Saint Jean Baptiste de la Salle, élu par Pie XII patron des enseignants...
Saint François Xavier qui porta la bonne parole jusqu'en Chine... La statue est l'oeuvre d'André Besqueut qui était frère de la Compagnie de Jésus.
Saint Hubert...
Assurément la plus laide, la plus ridicule de toutes les statues... Le bellâtre esquisse un pas de danse, bassin en avant tandis que derrière lui les chiens aboient devant l'apparition du cerf qui porte le christ entre ses bois.

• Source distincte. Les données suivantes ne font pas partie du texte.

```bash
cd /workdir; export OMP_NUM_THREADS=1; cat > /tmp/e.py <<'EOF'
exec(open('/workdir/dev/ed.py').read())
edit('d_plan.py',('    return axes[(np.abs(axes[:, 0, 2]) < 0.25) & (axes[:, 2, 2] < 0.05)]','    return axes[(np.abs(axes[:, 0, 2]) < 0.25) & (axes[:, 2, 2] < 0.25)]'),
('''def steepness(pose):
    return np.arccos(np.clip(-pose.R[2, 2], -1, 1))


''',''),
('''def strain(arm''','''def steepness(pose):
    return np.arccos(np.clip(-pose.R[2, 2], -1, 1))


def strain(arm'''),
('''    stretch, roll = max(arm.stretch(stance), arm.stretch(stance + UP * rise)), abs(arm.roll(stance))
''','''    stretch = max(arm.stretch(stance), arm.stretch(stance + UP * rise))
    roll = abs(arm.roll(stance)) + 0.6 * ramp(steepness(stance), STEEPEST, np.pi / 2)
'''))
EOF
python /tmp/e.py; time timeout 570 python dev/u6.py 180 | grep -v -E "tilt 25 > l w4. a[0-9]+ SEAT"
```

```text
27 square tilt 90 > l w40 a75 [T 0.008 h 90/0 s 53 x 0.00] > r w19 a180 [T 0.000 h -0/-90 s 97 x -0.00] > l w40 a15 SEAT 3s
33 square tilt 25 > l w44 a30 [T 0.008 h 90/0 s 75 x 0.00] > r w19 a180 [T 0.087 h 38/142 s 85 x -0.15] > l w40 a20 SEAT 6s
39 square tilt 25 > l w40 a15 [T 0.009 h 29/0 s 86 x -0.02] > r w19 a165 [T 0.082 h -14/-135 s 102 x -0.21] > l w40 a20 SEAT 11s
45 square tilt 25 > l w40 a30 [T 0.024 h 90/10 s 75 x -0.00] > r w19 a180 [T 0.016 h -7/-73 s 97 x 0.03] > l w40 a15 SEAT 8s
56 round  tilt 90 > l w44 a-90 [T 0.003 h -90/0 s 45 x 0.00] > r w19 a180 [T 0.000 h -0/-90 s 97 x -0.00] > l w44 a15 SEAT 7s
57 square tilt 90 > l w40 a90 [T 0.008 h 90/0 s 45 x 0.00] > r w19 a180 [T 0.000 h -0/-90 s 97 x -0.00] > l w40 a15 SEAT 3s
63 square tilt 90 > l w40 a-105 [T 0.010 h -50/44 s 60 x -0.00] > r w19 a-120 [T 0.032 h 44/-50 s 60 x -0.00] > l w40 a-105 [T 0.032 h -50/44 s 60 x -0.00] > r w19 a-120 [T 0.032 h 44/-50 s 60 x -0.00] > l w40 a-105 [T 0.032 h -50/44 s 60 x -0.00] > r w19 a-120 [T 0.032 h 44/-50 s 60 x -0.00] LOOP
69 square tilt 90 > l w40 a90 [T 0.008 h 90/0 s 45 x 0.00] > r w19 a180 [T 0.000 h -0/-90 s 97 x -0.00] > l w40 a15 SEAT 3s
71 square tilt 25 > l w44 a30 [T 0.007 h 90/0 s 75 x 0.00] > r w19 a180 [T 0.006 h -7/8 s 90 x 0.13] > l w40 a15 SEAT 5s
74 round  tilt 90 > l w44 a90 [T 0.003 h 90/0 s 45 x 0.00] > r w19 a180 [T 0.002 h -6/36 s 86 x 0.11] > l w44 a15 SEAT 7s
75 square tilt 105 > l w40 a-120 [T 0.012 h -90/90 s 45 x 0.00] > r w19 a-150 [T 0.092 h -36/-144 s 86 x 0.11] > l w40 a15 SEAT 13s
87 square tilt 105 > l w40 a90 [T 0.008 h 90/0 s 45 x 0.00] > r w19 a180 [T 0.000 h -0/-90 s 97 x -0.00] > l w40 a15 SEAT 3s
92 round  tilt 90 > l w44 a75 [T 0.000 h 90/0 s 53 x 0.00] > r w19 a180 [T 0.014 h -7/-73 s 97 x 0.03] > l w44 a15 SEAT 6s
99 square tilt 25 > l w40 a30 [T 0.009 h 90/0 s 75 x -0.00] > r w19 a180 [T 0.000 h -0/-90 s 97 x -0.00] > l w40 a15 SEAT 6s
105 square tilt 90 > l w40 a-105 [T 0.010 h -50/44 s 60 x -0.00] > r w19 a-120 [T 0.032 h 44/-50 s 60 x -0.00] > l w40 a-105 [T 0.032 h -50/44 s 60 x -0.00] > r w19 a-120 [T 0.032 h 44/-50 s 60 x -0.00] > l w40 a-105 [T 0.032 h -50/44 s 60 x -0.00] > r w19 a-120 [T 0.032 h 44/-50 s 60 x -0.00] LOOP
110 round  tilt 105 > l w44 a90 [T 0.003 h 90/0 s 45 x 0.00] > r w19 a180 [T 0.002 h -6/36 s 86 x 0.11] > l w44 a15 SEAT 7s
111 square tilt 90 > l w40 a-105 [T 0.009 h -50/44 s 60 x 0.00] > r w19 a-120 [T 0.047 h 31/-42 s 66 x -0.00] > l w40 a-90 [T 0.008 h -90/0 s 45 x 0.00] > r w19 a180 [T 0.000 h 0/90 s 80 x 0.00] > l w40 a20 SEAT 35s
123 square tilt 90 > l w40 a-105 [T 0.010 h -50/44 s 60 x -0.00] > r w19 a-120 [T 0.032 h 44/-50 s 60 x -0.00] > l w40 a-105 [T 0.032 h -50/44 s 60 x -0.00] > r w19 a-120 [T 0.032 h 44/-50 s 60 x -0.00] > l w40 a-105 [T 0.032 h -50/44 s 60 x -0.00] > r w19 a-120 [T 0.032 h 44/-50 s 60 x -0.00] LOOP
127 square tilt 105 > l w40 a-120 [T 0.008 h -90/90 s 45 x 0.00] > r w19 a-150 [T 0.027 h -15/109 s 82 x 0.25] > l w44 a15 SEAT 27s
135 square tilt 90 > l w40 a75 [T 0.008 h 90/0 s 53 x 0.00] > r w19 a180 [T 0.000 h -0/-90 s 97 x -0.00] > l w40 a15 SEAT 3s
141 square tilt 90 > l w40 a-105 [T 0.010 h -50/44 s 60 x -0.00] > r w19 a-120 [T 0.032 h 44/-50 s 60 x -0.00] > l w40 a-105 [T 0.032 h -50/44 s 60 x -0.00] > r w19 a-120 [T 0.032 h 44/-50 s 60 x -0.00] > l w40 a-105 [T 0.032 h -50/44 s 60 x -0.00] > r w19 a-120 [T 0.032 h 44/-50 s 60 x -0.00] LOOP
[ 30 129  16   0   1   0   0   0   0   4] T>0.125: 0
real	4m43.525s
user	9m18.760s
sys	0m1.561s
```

L'oeuvre est due à la duchesse d'Uzès, dont le nom d'artiste est Manuela. Elle l'a généreusement offerte à la Basilique. Il y a fort à parier qu'elle n'aurait trouvé de place nulle part ailleurs!
Léon Bloy pense sûrement à elle et à quelques autre lorsqu'il écrit :
"Toutes ces statues qu'on voit au Sacré Coeur sont d'une bêtise et d'une hideur de bonne presse qui dépasse l'imagination."
Il est vrai qu'il définissait aussi Rodin comme "Un plâtrier qu'on finira par enfermer"!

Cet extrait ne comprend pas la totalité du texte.